Вздор! Не стоит выходить из себя. Это всего лишь пустой спор за обеденным столом!
– Рыба сегодня особенно хороша, – нейтрально заметила тетя Дженни. – Передайте мою благодарность коку.
И все взялись за вилки.
Обед закончился, и второй помощник объявил, что сейчас в концертном зале начнется репетиция номеров к завтрашнему развлекательному вечеру. Он пригласил всех желающих блеснуть талантами.
Желающих блистать было мало. Тогда в дело вступил Блоб. Он неплохо знал увлечения многих пассажиров. Знал, кто умеет петь, а кто декламировать или танцевать. Уговорами и лестью он заманил в концертный зал на четвертой палубе с полдюжины любителей-артистов.
Элли тоже пошла: она обещала выступить с номером.
Однако настроения выступать у нее не было. Она все еще переживала стычку с капитаном за обедом.
С чего он вдруг так на нее набросился с этими идеалами и красивыми словами? Как будто она задела его больное место. Странно. Утром на верхней палубе и во время полета ей показалось, что между ней и Эвклидом Ларсеном зародилось взаимопонимание, протянулась тонкая нить симпатии. Но теперь она будто оборвалась. И это ее расстроило.

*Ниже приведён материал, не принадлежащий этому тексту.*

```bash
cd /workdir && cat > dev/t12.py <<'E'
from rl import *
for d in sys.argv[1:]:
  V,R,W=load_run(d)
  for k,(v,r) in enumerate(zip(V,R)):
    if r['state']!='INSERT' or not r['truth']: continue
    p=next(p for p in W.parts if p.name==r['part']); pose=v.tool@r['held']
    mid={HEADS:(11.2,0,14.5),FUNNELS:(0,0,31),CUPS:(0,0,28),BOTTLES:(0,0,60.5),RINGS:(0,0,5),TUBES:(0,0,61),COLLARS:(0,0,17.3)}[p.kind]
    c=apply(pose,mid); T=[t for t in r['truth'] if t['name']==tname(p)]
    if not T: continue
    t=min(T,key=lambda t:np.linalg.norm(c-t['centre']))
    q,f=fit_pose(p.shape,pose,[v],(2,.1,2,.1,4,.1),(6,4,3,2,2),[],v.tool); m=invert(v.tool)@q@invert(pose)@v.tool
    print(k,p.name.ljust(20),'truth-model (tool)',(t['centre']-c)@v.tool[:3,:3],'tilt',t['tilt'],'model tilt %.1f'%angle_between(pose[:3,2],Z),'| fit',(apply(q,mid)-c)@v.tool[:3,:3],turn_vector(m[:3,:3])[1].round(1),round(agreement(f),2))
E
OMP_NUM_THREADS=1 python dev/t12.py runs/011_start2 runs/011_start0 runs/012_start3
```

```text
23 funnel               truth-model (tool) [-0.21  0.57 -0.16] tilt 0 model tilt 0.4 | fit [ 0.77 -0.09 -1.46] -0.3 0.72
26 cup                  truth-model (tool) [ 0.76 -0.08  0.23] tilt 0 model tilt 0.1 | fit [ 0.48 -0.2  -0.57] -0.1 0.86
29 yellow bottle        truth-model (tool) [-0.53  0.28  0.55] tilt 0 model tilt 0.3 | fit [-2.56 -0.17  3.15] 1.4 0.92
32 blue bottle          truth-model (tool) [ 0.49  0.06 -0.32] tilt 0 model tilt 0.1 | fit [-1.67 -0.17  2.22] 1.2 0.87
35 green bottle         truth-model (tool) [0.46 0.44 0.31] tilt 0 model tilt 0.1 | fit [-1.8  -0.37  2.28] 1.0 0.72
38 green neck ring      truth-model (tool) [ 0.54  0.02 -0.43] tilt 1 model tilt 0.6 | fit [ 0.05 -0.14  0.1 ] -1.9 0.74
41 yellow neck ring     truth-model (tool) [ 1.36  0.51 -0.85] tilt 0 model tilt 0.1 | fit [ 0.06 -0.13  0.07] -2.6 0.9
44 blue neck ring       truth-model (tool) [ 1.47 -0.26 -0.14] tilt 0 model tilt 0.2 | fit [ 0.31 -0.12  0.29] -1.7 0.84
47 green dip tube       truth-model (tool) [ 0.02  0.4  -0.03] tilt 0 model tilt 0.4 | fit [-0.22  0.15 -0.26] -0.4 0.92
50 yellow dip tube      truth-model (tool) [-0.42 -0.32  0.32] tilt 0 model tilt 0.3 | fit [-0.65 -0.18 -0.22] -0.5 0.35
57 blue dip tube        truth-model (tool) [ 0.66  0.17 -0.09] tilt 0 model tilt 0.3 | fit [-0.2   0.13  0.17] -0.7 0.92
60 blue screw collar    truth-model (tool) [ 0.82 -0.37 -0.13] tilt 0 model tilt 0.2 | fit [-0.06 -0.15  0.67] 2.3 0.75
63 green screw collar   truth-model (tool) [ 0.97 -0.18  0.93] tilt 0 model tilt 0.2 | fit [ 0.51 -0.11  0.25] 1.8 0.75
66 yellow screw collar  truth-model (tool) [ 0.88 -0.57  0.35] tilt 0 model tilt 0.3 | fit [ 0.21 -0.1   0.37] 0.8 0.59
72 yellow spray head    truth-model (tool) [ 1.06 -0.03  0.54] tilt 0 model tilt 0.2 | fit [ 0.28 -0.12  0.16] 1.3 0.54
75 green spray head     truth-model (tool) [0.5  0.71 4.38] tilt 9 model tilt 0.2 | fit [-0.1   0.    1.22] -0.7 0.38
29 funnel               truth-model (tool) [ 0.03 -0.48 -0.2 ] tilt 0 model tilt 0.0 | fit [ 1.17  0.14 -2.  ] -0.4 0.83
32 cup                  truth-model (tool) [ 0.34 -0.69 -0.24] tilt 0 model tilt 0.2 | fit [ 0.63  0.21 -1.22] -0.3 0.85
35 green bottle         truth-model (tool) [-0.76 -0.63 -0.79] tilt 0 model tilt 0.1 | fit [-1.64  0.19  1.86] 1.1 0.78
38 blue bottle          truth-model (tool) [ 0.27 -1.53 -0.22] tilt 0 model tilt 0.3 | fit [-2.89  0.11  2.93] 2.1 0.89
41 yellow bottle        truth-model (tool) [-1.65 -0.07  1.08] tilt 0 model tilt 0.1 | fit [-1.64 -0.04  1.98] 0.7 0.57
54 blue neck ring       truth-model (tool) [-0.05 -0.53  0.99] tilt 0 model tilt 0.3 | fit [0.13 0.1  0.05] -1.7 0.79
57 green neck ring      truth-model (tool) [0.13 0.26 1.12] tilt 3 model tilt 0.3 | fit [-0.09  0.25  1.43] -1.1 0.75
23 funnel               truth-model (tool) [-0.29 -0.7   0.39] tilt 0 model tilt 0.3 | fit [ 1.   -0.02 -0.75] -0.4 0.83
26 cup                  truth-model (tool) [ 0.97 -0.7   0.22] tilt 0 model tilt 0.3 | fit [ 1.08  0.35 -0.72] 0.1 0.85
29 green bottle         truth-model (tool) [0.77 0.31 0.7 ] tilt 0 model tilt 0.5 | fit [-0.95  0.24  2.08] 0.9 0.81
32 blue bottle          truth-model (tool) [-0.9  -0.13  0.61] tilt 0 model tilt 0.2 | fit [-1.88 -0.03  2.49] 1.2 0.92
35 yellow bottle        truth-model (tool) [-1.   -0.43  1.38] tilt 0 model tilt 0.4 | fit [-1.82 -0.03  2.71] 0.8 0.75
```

Может дело в том, что она не совсем человек и не сможет до конца понять людей? Иногда Элли остро чувствовала свою непохожесть на остальных. Как теперь, когда не могла объяснить поведение капитана Ларсена.
Или она выдумывает? Может, ей показалось, что он неодобрительно принимает ее взгляды, и не верит в ее искренность? Но в его холодных глазах мелькнули насмешка и отчуждение.
Да с чего вообще это ее задевает? Не должно задевать! Ей нет до капитана Ларсена никакого дела.
И все же Элли сердилась и кипела, как перегретый двигатель.
Концертный зал был небольшой, но мог бы роскошью посрамить Королевский оперный театр. Тут имелись и позолоченные люстры, и бархатные сиденья, и пурпурный занавес, и сцена с хорошим освещением.
Блоб уселся за рояль, а Пулкинс начал выяснять у приглашенных, какими талантами они готовы поразить публику.
Артисты-любители смущались и всячески старались увильнуть от выступления.
Впрочем, были и те, кто рвались на сцену. Как всегда, это оказались самые бесталанные.
Госпожа Эмилия прочитала визгливым голоском под аккомпанемент рояля стихи собственного сочинения, где имелись рифмы «любовь – кровь» и «звезда – твоя навсегда».
Потом, к удивлению Элли, на сцену поднялся доктор Гризвольд. Он с невозмутимым лицом снял пенсне, вынул изо рта вставную челюсть и спрятал ее в специальный футляр. Отдал короткие распоряжения аккомпаниатору. Блоб грянул лихую мелодию.
Доктор Гризвольд вытянулся, сделал торжественное лицо и вдруг начал дробно отбивать зажигательную модную чечетку.